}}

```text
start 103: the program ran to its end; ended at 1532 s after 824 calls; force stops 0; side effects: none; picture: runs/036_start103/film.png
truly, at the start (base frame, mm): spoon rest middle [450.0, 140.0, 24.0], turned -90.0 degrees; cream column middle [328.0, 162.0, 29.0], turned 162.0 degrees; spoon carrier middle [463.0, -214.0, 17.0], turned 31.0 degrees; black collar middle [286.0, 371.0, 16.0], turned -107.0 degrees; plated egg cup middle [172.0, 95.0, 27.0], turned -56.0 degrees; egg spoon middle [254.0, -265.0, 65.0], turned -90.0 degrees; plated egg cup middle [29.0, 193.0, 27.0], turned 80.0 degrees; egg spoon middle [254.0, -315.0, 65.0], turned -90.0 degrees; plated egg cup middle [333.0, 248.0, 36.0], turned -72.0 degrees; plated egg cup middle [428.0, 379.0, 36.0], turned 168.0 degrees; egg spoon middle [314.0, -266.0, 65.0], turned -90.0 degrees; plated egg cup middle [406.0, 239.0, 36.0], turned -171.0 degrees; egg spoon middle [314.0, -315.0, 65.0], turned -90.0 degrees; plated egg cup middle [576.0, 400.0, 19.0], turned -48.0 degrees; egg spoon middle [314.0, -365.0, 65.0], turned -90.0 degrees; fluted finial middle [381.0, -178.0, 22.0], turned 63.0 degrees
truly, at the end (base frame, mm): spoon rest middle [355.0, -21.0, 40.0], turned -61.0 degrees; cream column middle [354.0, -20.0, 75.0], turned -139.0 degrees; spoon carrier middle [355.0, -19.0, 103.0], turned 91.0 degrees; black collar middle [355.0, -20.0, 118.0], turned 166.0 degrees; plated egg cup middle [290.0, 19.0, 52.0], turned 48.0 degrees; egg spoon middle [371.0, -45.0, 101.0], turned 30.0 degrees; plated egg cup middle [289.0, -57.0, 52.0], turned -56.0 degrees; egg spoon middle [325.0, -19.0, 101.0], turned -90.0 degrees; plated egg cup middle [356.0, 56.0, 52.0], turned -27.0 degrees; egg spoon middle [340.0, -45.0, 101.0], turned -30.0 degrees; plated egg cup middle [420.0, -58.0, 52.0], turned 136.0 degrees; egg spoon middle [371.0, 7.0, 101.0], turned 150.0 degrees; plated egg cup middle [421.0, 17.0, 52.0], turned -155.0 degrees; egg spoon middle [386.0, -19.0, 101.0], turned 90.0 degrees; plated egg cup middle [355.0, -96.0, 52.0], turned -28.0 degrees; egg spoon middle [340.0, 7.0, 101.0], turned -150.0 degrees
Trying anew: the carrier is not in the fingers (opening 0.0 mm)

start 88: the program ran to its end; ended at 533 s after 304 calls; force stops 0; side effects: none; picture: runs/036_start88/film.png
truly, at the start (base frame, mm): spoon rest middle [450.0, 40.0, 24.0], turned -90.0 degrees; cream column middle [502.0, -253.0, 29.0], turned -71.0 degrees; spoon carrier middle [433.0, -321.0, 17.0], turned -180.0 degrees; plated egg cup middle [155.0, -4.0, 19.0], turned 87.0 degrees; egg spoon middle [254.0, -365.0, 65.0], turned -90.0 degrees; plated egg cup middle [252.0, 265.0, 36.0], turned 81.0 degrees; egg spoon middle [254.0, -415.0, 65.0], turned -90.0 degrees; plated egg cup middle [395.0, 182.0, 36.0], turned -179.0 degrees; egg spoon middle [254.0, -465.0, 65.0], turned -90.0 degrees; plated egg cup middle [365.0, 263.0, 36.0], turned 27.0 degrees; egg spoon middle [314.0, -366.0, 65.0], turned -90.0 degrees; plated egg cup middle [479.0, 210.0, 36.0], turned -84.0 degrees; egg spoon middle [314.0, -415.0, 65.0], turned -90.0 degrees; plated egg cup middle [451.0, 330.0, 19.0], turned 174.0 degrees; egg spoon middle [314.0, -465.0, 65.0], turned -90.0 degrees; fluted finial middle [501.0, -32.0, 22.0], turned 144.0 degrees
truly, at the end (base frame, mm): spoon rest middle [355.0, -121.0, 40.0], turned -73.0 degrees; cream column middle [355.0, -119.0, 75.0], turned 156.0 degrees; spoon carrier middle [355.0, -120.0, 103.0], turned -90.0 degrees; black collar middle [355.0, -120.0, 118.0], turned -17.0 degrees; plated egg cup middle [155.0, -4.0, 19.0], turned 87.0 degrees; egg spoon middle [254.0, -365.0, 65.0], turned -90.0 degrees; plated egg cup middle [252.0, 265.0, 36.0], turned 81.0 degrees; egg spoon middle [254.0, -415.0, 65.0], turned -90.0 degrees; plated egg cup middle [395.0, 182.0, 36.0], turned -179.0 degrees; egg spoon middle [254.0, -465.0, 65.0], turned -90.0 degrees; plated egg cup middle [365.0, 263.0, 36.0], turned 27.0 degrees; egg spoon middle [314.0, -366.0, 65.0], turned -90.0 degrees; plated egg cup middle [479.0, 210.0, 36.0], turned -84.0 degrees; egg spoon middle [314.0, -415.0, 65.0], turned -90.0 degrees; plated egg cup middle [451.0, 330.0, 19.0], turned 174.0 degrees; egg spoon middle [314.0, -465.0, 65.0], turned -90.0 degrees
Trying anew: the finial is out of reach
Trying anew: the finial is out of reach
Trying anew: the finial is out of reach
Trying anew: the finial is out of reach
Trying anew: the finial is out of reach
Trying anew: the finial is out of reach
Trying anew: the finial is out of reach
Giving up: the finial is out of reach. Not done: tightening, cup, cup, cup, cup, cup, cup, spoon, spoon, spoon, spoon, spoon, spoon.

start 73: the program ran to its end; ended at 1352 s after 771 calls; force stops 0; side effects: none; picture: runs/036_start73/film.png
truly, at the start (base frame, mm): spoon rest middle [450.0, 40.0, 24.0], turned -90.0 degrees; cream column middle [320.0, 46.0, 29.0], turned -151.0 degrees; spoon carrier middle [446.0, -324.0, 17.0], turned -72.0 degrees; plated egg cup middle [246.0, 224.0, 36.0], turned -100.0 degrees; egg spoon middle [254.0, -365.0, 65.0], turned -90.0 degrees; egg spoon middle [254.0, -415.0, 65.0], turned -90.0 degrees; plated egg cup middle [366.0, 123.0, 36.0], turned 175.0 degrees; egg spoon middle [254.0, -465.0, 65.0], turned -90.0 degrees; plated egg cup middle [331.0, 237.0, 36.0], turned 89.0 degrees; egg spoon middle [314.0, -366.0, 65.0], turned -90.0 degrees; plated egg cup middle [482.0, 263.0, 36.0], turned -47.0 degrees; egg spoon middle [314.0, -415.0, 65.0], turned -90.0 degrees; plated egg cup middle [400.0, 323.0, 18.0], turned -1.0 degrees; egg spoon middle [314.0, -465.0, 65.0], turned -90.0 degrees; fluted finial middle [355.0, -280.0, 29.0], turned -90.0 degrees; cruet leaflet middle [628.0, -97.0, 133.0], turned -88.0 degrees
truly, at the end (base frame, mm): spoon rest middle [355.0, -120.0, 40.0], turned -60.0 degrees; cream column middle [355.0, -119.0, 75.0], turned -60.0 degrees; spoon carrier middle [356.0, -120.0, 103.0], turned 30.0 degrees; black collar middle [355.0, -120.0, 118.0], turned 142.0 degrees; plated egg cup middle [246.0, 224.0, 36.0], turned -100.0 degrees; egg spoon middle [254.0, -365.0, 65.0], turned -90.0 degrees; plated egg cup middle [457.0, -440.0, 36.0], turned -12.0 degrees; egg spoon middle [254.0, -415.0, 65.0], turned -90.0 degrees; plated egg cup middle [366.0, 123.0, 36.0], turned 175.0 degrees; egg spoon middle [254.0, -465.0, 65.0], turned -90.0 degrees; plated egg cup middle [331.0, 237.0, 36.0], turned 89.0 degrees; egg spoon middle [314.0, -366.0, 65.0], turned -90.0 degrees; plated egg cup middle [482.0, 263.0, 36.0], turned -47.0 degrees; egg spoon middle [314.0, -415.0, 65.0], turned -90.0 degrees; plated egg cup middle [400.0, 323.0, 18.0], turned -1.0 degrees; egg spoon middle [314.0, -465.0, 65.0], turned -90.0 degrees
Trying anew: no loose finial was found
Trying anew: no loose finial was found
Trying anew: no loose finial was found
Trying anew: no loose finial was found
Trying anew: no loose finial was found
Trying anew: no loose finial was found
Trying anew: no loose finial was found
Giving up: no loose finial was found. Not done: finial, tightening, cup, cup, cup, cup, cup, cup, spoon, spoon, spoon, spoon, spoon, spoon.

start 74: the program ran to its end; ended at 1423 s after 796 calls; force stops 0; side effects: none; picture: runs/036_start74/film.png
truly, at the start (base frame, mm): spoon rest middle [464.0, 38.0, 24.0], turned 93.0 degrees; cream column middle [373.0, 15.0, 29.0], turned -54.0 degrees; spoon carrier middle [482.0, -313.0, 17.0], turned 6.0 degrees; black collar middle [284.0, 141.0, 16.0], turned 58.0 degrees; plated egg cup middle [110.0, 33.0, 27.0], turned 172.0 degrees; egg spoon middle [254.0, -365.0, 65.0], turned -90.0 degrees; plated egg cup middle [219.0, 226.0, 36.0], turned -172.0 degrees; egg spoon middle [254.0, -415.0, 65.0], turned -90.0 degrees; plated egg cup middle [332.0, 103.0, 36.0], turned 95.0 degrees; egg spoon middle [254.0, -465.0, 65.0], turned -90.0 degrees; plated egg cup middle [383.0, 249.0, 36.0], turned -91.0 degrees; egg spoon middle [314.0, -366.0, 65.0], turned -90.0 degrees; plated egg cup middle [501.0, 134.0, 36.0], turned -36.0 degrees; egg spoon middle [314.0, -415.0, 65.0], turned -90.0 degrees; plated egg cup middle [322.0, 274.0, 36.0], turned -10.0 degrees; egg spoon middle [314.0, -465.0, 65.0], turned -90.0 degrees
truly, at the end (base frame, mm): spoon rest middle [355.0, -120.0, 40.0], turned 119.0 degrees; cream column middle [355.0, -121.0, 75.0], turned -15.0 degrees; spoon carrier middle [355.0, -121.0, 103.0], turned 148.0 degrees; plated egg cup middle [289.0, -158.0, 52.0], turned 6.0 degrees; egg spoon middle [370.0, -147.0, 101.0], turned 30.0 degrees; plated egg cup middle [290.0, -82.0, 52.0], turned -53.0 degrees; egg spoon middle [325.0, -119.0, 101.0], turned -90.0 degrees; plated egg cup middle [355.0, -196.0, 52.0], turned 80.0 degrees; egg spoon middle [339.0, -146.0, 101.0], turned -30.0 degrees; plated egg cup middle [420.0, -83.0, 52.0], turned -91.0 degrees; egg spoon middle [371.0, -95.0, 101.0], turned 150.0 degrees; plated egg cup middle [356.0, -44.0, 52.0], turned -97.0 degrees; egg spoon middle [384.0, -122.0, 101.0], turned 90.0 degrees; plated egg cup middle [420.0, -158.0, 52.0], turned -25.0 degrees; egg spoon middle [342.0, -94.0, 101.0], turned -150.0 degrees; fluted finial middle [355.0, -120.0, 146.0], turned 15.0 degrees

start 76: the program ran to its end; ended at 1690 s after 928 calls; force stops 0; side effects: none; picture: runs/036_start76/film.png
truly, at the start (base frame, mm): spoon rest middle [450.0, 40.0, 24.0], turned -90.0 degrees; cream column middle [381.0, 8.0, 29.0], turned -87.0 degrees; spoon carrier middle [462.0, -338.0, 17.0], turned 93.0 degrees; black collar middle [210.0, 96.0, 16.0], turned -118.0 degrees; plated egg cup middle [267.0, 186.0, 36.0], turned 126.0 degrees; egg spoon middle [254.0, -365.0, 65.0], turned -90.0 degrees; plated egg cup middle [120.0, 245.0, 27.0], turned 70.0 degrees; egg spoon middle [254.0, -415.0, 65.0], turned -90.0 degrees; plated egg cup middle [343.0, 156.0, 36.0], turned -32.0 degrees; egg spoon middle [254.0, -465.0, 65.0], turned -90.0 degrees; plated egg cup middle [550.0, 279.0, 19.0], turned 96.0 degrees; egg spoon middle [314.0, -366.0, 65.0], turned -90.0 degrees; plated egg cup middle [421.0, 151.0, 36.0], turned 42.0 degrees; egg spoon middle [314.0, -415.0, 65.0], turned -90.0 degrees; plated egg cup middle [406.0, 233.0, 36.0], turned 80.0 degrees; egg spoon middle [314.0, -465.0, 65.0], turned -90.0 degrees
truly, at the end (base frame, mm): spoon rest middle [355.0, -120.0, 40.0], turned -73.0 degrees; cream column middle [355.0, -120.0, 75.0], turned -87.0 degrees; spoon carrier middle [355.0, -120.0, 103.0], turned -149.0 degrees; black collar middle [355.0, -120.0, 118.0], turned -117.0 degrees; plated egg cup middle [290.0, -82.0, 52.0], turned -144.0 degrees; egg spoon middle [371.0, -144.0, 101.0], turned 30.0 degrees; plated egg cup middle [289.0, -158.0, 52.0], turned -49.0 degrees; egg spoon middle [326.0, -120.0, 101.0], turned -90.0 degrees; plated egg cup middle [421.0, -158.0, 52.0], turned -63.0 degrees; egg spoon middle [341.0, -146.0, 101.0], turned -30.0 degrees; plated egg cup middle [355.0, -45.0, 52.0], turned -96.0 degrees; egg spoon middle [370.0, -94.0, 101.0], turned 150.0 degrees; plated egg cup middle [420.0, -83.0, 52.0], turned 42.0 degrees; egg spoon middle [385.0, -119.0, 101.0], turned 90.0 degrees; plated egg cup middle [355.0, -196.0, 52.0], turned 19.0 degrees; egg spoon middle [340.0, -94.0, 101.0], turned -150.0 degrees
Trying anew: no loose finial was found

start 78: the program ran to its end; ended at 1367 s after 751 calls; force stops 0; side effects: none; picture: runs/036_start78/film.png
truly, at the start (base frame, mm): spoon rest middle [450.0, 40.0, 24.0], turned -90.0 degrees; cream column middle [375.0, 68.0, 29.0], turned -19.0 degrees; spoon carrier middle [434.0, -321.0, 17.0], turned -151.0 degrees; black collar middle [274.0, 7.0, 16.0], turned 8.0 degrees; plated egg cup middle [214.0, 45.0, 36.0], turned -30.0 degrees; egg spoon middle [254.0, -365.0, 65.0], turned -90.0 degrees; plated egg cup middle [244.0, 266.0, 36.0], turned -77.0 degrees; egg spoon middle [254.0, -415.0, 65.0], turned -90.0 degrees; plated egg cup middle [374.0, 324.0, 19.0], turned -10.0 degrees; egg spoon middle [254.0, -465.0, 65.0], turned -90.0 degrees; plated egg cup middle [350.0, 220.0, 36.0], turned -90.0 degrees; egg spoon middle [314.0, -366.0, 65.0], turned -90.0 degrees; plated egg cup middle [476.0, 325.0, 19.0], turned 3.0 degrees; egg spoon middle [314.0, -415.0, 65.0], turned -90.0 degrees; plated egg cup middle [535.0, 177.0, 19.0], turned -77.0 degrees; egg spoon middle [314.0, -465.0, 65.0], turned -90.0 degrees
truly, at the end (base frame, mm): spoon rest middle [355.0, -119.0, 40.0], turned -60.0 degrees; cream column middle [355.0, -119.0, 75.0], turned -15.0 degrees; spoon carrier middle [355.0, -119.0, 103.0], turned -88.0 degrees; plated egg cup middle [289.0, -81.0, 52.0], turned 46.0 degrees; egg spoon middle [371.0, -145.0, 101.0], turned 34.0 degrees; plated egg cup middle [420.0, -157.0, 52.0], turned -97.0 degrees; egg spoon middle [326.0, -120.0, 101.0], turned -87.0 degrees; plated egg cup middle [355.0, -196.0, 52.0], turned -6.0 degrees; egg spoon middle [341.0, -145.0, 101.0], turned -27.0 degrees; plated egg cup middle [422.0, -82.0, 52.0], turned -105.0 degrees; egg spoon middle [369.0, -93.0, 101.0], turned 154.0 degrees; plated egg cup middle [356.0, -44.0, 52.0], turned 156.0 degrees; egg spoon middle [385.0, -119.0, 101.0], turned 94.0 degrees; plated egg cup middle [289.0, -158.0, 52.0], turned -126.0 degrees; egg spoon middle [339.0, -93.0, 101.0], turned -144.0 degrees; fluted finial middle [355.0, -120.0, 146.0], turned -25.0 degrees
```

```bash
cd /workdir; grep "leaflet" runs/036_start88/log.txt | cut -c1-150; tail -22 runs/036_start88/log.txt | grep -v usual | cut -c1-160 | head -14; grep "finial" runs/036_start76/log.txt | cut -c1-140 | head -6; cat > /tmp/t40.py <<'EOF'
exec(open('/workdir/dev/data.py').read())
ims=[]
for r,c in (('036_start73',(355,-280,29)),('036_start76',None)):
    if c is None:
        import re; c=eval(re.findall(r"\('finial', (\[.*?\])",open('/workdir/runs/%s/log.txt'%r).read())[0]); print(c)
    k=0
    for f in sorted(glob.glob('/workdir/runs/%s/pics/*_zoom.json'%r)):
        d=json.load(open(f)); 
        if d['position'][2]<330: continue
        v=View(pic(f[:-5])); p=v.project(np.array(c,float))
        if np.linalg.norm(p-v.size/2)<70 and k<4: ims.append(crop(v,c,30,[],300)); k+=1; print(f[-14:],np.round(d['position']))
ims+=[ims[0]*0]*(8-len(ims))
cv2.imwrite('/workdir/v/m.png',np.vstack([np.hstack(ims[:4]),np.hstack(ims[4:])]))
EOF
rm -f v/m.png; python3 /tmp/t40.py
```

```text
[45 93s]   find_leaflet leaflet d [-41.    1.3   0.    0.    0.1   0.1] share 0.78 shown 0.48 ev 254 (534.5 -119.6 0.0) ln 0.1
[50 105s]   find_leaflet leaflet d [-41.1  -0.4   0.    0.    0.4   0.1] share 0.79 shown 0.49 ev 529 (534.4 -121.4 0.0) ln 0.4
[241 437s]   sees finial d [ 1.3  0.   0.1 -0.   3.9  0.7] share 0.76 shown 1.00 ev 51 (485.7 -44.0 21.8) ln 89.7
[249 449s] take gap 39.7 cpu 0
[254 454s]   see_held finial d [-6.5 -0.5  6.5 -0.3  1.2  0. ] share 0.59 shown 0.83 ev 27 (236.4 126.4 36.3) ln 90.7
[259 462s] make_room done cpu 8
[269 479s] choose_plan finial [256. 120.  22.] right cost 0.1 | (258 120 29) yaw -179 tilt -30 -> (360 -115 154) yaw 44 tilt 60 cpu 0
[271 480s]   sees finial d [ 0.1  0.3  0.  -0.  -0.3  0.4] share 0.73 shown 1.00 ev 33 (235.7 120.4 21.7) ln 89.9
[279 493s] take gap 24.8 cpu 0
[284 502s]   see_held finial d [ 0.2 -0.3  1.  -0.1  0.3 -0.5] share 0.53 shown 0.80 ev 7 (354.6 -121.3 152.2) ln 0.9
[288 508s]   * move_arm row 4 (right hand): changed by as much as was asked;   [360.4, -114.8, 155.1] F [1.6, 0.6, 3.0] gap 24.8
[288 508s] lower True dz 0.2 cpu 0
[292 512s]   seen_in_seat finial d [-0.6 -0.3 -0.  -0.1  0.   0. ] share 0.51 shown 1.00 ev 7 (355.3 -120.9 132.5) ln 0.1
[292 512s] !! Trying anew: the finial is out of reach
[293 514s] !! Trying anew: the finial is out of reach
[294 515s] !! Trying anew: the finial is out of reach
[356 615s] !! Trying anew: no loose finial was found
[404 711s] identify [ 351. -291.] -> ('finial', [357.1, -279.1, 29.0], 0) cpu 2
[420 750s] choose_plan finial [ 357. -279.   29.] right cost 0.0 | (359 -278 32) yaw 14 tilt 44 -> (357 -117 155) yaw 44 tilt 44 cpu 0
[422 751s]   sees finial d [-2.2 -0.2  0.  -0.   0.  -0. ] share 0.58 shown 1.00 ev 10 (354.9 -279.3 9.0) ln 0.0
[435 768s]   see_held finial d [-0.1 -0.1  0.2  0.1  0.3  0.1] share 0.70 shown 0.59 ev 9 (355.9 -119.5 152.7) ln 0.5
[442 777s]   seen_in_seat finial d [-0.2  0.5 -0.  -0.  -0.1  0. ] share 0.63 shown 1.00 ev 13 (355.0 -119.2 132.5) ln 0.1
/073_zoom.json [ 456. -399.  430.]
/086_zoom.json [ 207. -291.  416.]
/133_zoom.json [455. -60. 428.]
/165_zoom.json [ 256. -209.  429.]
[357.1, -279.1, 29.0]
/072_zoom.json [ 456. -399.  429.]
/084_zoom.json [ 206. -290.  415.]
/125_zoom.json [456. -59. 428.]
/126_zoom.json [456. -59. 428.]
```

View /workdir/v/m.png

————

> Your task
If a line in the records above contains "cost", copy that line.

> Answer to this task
[269 479s] choose_plan finial [256. 120.  22.] right cost 0.1 | (258 120 29) yaw -179 tilt -30 -> (360 -115 154) yaw 44 tilt 60 cpu 0
[420 750s] choose_plan finial [ 357. -279.   29.] right cost 0.0 | (359 -278 32) yaw 14 tilt 44 -> (357 -117 155) yaw 44 tilt 44 cpu 0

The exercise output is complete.